New Zealand paralympian Jesse Reynolds is among hundreds of Aucklanders on the verge of homelessness or unemployment after being unable to leave the city under level 3 restrictions.
Yet there could be a glimmer of light for Reynolds and others hoping to leave Auckland to relocate to other cities or start new jobs after the Government today announced it is considering easing some restrictions on Monday.
Reynolds recently featured in two swimming finals at the 2020 Tokyo Paralympics after earlier making waves at the 2016 Rio games by competing with a broken leg.
But he had always planned to move with partner Grace Mayer out of Auckland back to their hometown of Hamilton once the games were over.
"We are going to live with our parents until we can buy our first home because buying in Auckland is not really a happening thing," Mayer said.
However, a last-minute change to lockdown rules means people now cannot leave the city for a level 2 region even if they have new homes and jobs to go to.
"We packed up all our stuff into our cars and into a trailer and headed out only to get to the border and get turned away," Mayer said. "It is a bit of a shock for us as we were not aware of why or how the rule had suddenly changed. Apparently we're homeless now."
Under previous level 3 lockdowns, people had been allowed to leave Auckland to permanently relocate to other regions in less restrictive lockdowns, provided they had a recent negative Covid test result.
But Deputy Prime Minister Grant Robertson yesterday confirmed the system had been hastily changed during this outbreak at the time Auckland shifted to level 3.
"This is because we are dealing with the Delta variant, which we know is far more transmissible," he said at Friday's 1pm Covid press briefing.
"The advice from our public health officials is that we do need to continue to take a precautionary approach."
Yet Robertson also acknowledged the strain it was placing people under.
Hundreds of Aucklanders had earlier been waiting for the change out of level 4 so they could leave the city to finalise paperwork on house sales or to start new jobs in other cities.
In some other cases, carers who have finished caring for a person have also been stuck in the city unable to leave to go home.
"We recognise that the longer the restrictions are in place the more challenging it is for people to meet deadlines such as the settlement of house sales or the starting of new jobs outside the region," Robertson said.
He said that is why Government ministers will work with Ministry of Health officials to review the personal and business travel exemptions system with a view to making one-way movement into and out of Auckland easier.
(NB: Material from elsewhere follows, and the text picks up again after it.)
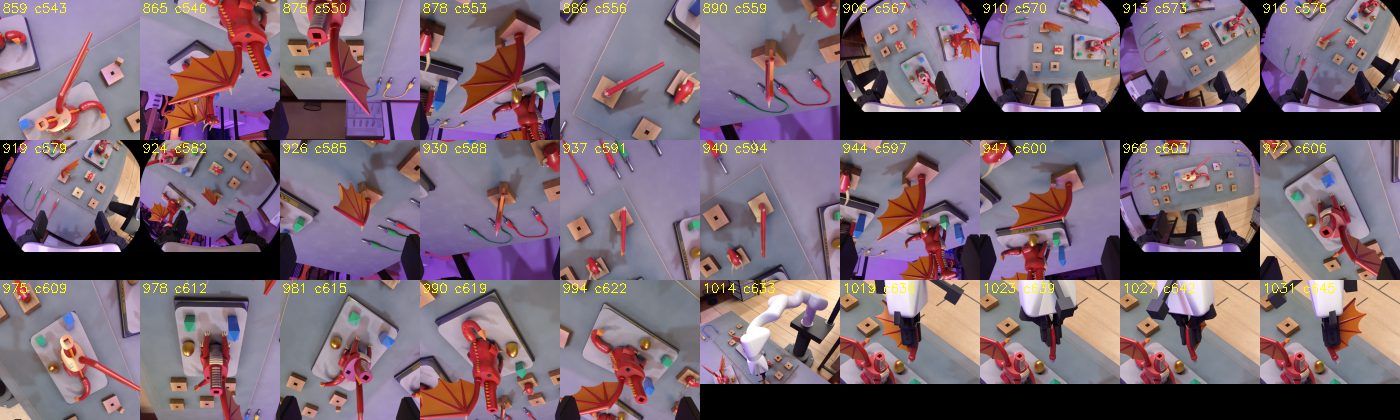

"Ministers will consider this advice on Monday and we will announce any changes as soon as possible given the pressure we know some people are under," Robertson said.
Mayer said she and Reynolds had their fingers crossed.
"It was pretty heartbreaking getting all the way to the border knowing we are actually closer to our parents' house in Hamilton than our flat in the North Shore," she said.
"We had to call them and say we are kind of homeless now."
The pair have had to camp out on the floor of their former flat for two nights but that cannot last as their former room has been taken by the next flatmate and the place is now crammed.
Many of their belongings are also outside in their cars.
Both have had recent negative Covid tests, are fully vaccinated and willing to isolate in Hamilton if needed.
"This rule is unfair and unjust and seemed to change overnight," Mayer said.